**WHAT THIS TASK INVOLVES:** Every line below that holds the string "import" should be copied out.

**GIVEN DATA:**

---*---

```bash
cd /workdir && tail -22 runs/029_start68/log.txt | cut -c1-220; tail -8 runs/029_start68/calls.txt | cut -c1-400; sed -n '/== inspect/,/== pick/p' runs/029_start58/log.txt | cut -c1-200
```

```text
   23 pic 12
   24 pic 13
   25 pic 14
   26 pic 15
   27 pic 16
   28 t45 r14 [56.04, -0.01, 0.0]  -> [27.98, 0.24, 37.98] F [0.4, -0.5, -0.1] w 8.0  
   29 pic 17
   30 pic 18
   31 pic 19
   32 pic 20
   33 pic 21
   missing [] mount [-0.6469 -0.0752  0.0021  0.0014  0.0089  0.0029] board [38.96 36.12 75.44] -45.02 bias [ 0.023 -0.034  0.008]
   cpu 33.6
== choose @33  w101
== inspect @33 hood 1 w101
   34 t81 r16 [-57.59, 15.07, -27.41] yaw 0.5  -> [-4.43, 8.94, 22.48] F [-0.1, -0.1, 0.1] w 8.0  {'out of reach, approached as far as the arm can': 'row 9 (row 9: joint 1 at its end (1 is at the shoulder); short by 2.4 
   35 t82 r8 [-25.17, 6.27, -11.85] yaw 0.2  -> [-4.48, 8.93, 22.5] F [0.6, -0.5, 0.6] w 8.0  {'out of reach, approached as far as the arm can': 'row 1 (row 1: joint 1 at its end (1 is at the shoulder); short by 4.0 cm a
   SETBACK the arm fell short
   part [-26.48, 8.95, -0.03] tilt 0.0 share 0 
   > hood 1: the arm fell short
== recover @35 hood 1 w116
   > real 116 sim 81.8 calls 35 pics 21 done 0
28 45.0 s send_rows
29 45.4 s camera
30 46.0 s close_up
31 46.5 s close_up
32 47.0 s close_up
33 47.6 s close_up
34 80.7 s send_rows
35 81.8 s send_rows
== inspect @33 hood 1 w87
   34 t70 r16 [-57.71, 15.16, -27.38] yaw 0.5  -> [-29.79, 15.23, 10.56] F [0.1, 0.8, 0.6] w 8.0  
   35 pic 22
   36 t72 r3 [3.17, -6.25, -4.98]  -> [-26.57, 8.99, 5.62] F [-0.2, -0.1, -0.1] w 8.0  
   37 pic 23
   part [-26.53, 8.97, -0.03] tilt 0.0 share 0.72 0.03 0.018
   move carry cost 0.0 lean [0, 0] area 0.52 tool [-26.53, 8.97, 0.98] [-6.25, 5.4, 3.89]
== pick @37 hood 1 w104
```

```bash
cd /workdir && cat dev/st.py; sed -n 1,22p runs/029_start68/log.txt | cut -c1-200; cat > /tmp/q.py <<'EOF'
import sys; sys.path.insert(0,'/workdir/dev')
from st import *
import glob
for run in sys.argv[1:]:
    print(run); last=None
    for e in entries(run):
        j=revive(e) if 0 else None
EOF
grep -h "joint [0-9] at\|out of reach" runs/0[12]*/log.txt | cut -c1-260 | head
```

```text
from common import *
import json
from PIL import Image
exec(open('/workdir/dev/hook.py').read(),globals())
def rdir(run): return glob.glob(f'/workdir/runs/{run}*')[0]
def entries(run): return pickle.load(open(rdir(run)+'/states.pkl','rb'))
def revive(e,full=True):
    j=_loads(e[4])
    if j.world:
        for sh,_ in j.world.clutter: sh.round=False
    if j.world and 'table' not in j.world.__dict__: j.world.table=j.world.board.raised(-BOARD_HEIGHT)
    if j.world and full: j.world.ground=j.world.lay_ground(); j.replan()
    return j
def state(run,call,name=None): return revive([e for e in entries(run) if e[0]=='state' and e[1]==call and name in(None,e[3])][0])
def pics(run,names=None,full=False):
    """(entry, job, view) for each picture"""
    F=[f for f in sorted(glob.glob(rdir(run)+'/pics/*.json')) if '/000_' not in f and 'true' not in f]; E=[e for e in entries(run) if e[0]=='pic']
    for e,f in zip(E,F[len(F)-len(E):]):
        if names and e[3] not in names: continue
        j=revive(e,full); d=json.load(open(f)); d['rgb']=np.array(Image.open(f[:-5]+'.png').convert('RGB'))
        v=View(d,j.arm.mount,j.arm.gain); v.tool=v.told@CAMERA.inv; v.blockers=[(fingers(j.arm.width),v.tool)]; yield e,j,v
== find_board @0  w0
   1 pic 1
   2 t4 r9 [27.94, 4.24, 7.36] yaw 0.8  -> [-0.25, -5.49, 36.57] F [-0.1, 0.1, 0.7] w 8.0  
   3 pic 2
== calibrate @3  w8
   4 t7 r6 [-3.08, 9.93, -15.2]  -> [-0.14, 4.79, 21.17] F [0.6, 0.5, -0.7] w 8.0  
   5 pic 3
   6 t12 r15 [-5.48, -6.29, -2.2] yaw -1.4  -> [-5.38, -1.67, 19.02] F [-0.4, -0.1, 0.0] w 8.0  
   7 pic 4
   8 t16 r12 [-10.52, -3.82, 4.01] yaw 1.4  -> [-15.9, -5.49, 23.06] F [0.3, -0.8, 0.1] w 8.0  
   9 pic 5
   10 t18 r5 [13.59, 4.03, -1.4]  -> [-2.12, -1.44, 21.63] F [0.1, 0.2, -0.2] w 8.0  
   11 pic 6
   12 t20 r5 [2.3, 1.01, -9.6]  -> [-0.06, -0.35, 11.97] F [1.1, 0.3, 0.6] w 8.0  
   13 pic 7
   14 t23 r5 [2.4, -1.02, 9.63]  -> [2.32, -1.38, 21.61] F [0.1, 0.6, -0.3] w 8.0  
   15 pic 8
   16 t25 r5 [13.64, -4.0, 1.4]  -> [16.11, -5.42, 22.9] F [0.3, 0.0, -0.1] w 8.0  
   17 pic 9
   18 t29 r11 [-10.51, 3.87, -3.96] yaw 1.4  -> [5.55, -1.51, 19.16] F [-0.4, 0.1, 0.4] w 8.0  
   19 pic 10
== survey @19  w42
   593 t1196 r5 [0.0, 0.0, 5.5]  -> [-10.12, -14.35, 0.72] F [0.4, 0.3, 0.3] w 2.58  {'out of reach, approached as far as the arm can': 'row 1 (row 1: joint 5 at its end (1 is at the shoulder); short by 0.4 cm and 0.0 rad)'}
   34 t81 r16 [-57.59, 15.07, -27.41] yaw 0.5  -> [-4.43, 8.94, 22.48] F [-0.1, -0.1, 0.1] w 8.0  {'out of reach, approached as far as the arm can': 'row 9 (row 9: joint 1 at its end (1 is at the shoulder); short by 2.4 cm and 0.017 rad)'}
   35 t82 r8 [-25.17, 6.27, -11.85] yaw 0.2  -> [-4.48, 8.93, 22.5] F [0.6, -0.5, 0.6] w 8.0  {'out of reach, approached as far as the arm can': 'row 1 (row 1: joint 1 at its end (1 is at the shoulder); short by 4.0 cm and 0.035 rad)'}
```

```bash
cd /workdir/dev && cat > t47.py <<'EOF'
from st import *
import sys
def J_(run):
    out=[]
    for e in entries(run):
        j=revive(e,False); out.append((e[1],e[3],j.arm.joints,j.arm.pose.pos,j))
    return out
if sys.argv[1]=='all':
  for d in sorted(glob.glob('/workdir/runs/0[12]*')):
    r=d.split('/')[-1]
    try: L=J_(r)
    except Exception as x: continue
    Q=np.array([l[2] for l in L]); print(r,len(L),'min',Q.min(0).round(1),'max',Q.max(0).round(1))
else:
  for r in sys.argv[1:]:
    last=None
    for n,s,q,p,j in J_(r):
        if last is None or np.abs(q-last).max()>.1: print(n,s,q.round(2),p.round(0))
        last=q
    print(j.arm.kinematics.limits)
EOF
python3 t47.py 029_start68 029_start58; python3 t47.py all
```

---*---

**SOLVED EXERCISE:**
import sys; sys.path.insert(0,'/workdir/dev')
from st import *
import glob
from common import *
import json
from PIL import Image
from st import *
import sys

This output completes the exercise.